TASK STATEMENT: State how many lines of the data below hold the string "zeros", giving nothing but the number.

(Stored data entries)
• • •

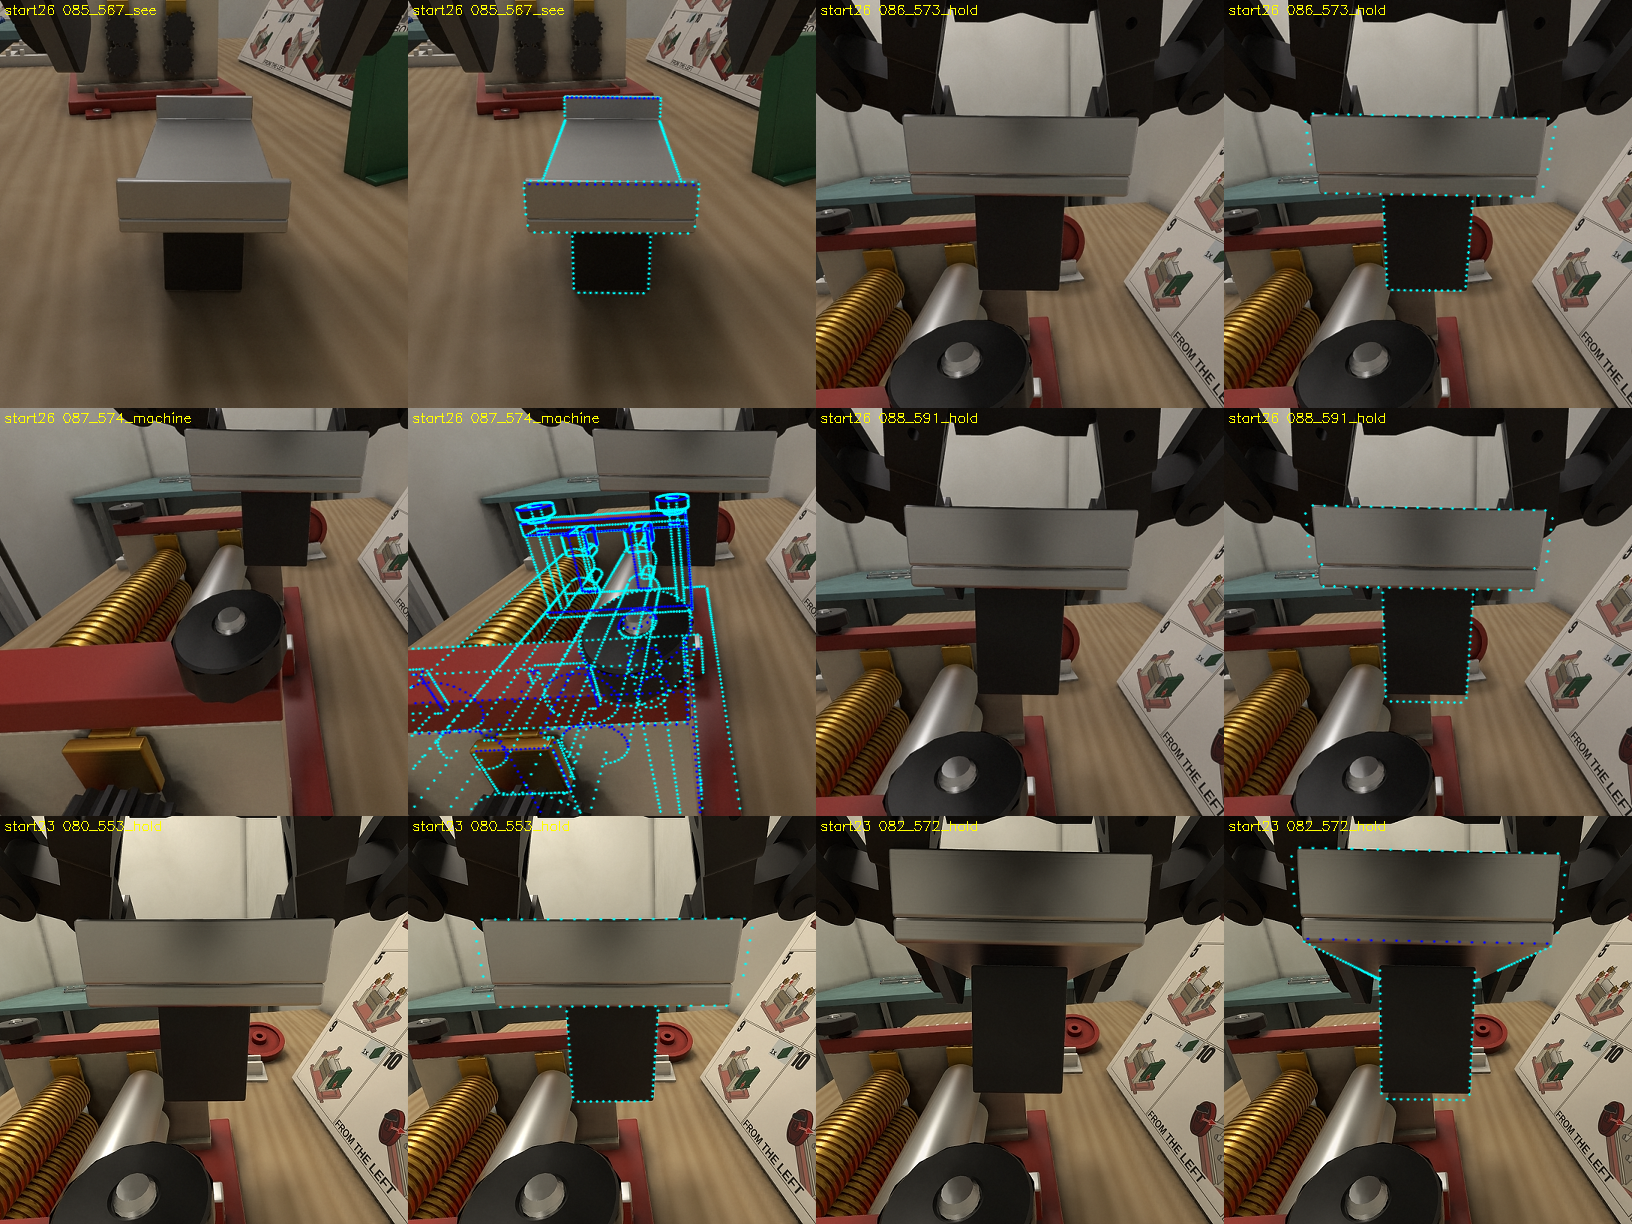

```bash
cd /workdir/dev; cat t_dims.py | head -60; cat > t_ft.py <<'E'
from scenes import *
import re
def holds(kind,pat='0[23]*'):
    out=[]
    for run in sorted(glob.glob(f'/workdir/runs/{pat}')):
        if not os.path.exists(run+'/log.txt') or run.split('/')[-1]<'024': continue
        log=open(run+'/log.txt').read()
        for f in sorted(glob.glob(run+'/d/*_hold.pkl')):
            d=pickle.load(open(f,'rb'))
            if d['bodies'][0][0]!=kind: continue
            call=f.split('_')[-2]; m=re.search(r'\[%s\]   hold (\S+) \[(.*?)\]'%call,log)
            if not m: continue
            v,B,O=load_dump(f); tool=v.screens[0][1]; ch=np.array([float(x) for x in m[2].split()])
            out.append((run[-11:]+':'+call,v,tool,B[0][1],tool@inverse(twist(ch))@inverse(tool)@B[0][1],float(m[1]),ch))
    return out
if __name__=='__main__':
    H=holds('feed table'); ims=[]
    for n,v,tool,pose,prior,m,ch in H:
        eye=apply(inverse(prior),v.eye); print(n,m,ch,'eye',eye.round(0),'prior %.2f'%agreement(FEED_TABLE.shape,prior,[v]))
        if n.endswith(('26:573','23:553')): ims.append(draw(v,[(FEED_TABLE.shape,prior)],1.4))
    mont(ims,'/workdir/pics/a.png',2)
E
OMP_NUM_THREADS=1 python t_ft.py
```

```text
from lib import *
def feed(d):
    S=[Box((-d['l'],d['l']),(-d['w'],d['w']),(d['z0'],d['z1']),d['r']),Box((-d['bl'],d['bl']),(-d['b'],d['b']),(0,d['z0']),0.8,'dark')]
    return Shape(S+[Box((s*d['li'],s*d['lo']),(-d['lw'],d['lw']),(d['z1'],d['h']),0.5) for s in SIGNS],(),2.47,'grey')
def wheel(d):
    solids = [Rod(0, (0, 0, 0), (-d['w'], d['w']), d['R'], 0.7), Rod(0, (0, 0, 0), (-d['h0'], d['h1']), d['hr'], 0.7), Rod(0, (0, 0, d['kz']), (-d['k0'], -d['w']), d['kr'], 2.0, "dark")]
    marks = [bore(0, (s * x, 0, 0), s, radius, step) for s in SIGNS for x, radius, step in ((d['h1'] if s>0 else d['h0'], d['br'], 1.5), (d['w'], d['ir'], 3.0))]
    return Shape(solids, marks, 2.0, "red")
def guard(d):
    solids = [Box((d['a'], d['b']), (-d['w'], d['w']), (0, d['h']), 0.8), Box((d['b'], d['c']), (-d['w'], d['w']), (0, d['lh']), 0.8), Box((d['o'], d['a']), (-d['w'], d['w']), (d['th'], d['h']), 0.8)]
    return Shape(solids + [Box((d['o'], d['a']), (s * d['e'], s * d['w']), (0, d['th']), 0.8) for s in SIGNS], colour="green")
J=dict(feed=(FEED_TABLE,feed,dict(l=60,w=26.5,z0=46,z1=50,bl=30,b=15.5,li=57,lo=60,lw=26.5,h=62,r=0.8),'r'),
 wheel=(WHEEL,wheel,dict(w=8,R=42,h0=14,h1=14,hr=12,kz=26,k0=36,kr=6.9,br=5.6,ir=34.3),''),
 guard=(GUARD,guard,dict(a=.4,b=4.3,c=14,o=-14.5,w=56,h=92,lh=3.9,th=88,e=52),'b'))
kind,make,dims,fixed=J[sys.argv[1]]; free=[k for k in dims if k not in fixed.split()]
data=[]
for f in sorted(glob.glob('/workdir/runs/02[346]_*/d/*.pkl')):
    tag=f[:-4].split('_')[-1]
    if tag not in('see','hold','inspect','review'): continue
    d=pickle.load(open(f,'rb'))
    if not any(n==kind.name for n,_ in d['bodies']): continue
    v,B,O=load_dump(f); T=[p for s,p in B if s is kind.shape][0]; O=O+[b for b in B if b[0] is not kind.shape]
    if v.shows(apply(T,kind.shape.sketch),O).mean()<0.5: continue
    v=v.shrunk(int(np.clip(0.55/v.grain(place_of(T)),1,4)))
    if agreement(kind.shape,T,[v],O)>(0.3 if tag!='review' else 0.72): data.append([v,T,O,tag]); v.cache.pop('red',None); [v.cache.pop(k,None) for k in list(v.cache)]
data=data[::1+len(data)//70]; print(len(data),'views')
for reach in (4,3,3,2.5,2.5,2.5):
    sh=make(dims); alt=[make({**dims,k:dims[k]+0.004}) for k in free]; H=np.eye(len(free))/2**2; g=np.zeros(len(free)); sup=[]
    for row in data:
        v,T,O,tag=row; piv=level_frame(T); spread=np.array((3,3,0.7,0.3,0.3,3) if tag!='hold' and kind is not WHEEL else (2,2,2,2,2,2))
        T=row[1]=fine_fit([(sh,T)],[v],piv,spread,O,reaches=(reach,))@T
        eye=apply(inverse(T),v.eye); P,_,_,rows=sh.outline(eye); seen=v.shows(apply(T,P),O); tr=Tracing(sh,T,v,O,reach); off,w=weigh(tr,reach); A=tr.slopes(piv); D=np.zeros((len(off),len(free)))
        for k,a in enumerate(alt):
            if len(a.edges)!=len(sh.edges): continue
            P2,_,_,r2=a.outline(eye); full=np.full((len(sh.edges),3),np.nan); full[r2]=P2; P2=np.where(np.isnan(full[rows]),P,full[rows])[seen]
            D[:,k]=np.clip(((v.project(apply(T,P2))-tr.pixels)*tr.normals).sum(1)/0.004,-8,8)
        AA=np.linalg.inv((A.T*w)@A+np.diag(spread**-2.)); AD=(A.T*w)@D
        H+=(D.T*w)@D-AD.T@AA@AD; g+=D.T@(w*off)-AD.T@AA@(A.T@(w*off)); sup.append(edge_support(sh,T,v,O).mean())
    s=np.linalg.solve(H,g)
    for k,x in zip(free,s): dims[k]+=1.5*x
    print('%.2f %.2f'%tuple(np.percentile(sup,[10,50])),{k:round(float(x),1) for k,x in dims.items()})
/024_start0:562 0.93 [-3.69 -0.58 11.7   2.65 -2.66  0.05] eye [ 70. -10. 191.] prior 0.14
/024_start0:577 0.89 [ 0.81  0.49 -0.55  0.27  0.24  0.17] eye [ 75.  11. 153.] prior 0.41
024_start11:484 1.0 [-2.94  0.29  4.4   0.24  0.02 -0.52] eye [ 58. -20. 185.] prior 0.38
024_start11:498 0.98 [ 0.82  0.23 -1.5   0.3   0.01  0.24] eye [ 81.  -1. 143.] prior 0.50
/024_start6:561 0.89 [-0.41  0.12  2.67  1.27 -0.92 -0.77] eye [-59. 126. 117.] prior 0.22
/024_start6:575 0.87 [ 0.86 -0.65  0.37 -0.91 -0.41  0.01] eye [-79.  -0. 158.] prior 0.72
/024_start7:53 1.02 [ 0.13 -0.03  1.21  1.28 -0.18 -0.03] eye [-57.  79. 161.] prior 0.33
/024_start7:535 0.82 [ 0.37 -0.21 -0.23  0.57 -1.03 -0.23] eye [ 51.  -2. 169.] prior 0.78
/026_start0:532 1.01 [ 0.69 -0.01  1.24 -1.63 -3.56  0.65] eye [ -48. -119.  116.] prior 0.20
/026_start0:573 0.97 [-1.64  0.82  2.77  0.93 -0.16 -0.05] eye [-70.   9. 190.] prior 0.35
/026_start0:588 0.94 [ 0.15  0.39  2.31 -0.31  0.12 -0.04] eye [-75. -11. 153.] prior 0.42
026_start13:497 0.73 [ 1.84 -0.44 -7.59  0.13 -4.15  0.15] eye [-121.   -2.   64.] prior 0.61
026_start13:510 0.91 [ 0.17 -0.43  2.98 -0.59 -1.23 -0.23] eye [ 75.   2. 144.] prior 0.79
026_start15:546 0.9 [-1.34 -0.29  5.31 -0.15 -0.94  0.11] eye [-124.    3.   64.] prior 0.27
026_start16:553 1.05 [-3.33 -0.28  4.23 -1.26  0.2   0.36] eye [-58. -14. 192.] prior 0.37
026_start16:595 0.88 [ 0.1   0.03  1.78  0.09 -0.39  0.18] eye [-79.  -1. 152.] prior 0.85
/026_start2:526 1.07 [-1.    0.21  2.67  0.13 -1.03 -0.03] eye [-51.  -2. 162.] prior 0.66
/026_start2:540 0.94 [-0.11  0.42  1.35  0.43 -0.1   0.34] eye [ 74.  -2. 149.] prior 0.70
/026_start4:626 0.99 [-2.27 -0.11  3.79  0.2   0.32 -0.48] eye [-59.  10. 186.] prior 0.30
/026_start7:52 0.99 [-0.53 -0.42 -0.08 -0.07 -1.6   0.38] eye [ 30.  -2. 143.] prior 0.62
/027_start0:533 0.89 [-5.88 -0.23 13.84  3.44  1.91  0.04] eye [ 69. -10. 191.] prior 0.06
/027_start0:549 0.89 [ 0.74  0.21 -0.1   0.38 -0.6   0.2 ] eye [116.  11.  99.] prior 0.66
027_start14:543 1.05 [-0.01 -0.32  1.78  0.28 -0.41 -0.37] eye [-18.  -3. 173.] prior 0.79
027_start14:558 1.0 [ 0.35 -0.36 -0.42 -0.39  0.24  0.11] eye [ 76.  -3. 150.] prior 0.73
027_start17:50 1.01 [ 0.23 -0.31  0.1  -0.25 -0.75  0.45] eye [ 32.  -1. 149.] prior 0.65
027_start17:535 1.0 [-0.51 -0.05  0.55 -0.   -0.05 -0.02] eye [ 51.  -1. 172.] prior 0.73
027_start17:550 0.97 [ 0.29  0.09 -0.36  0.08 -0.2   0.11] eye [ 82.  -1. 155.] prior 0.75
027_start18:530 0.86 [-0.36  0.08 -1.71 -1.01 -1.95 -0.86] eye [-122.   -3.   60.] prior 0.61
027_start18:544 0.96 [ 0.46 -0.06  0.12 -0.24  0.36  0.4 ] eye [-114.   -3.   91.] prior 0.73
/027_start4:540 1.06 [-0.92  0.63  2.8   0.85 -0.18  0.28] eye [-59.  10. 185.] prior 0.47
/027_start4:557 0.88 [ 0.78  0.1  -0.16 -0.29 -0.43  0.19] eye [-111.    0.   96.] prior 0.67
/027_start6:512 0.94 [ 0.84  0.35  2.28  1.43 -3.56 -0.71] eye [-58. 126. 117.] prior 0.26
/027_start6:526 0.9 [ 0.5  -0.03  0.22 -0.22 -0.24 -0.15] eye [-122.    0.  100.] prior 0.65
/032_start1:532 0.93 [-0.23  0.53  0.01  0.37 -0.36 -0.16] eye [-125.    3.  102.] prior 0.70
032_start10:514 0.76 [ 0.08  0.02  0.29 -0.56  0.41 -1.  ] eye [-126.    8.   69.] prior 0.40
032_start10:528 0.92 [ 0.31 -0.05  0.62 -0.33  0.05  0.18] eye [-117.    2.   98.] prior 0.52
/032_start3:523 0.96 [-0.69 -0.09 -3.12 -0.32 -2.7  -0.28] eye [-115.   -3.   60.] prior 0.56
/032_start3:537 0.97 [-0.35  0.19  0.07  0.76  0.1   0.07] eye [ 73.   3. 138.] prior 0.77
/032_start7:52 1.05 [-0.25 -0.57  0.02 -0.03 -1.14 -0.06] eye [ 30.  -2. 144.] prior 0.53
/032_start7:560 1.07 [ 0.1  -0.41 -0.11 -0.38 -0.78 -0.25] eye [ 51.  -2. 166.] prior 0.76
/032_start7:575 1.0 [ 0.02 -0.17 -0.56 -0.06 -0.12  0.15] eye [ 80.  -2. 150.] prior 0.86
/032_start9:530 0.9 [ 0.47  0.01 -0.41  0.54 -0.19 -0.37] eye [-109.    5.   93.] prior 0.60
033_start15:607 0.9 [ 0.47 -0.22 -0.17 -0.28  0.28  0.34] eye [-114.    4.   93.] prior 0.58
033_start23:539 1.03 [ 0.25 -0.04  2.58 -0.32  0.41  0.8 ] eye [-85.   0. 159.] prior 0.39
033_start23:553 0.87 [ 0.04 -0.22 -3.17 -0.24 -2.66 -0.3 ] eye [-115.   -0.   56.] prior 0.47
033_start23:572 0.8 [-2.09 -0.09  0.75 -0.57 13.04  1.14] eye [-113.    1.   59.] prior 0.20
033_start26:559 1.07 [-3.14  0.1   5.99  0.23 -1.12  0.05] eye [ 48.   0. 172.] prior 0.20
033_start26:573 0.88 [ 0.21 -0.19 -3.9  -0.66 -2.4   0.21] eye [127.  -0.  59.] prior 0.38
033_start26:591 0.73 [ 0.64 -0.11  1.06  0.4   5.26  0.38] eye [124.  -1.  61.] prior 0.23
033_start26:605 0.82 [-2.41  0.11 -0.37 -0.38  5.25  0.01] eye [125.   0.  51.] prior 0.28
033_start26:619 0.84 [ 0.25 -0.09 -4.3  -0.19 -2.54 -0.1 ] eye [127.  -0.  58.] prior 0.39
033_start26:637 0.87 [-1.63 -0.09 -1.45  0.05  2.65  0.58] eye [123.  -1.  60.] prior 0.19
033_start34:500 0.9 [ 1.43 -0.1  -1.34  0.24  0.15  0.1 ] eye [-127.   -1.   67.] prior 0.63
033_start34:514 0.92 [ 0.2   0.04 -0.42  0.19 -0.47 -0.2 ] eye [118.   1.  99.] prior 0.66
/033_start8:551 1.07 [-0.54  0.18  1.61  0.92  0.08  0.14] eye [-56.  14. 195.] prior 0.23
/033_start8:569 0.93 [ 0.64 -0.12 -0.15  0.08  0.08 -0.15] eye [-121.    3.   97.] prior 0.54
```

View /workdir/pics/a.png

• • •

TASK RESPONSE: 2